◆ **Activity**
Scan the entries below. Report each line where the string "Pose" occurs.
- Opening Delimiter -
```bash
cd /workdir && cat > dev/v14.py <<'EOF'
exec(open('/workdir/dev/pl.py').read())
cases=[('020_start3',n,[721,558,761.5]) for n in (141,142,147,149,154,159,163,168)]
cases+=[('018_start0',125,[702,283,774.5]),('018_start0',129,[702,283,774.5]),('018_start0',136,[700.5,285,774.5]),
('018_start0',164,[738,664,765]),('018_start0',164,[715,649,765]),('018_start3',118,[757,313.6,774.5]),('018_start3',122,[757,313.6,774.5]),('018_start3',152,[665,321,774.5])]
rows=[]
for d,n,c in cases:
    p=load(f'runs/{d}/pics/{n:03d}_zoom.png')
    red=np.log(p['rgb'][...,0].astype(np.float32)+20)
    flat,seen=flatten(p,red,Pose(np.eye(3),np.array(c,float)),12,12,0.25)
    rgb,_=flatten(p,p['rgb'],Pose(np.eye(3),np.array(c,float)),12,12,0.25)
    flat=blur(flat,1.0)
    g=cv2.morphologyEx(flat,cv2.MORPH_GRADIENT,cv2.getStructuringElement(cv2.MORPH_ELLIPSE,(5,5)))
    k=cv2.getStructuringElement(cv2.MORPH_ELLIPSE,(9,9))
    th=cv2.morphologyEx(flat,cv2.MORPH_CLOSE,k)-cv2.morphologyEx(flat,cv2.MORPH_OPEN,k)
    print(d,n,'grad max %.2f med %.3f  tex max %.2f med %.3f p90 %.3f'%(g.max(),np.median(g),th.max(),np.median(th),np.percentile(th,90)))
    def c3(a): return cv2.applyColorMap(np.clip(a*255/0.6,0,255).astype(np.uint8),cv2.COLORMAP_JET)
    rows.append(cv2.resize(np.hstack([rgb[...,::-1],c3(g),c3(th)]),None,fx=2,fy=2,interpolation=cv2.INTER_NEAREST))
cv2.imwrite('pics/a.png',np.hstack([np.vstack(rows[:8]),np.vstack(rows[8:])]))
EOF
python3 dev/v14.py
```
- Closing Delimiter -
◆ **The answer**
    flat,seen=flatten(p,red,Pose(np.eye(3),np.array(c,float)),12,12,0.25)
    rgb,_=flatten(p,p['rgb'],Pose(np.eye(3),np.array(c,float)),12,12,0.25)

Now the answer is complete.